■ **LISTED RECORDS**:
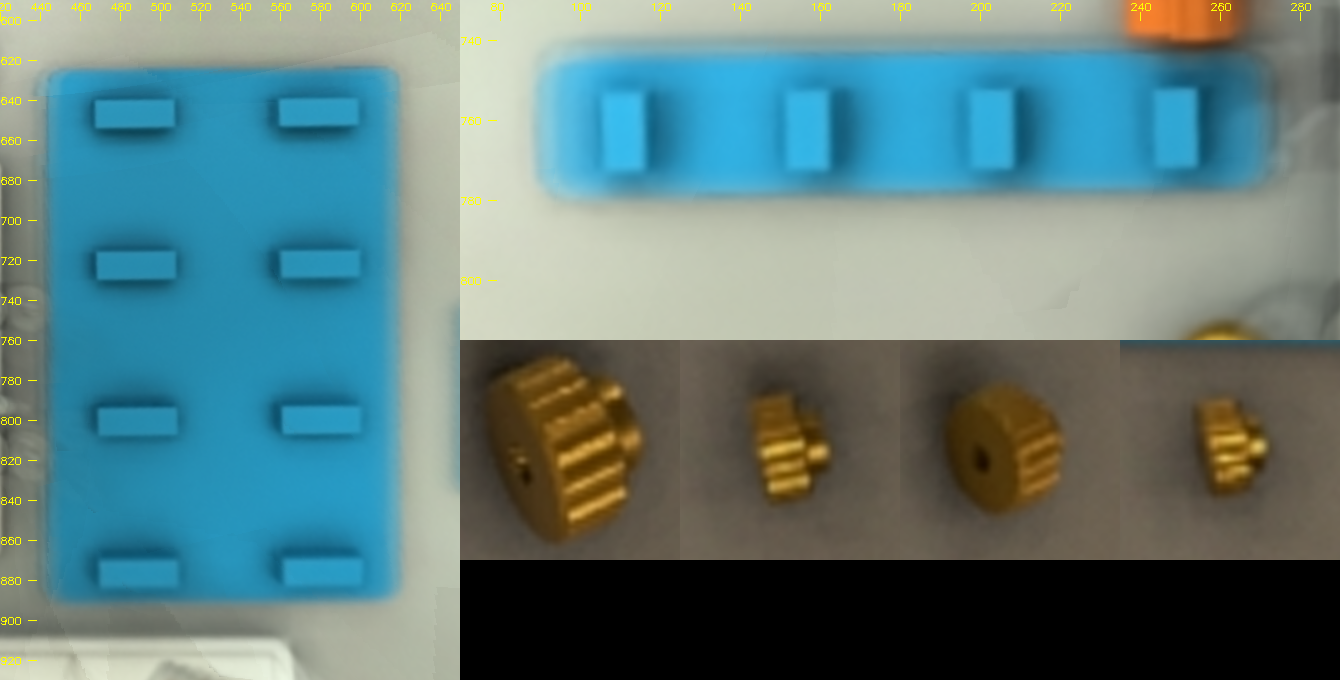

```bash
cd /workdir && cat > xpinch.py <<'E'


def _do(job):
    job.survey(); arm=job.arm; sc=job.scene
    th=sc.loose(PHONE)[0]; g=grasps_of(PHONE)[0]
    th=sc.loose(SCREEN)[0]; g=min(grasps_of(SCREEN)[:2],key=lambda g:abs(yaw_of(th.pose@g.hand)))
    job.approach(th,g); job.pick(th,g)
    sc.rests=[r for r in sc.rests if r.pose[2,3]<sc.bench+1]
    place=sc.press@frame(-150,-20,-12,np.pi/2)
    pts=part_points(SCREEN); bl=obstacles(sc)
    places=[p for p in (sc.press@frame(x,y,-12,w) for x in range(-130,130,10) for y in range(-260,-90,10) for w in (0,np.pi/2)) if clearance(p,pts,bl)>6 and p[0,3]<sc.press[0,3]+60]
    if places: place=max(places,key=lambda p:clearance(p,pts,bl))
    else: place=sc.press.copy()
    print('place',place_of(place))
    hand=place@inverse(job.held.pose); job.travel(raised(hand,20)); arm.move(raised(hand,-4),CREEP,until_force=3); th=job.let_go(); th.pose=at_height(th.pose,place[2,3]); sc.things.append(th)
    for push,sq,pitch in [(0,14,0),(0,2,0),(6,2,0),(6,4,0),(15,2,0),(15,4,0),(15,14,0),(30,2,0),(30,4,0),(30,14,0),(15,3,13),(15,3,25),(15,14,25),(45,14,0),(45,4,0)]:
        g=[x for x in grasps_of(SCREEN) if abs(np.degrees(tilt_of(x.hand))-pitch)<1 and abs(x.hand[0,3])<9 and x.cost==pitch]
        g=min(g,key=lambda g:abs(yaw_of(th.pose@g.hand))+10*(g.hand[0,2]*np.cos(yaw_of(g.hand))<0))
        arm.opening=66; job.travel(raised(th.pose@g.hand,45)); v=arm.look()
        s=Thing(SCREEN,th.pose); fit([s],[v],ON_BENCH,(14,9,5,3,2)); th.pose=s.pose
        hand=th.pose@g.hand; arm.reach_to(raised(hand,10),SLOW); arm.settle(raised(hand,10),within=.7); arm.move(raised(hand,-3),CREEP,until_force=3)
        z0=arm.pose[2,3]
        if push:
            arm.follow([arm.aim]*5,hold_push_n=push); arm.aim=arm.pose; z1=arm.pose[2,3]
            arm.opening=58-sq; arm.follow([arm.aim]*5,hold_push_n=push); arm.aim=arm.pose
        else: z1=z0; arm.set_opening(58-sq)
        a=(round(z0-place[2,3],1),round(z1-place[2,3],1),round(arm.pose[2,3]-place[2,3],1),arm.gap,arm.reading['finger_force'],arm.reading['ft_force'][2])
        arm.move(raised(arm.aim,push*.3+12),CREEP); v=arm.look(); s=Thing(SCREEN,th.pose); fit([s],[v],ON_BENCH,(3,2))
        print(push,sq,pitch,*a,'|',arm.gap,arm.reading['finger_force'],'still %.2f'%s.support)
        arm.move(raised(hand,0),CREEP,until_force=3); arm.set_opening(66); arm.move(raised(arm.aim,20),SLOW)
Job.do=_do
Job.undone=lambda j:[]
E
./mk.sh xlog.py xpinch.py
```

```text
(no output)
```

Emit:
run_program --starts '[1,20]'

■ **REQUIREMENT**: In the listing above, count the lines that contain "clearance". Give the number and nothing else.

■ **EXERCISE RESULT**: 2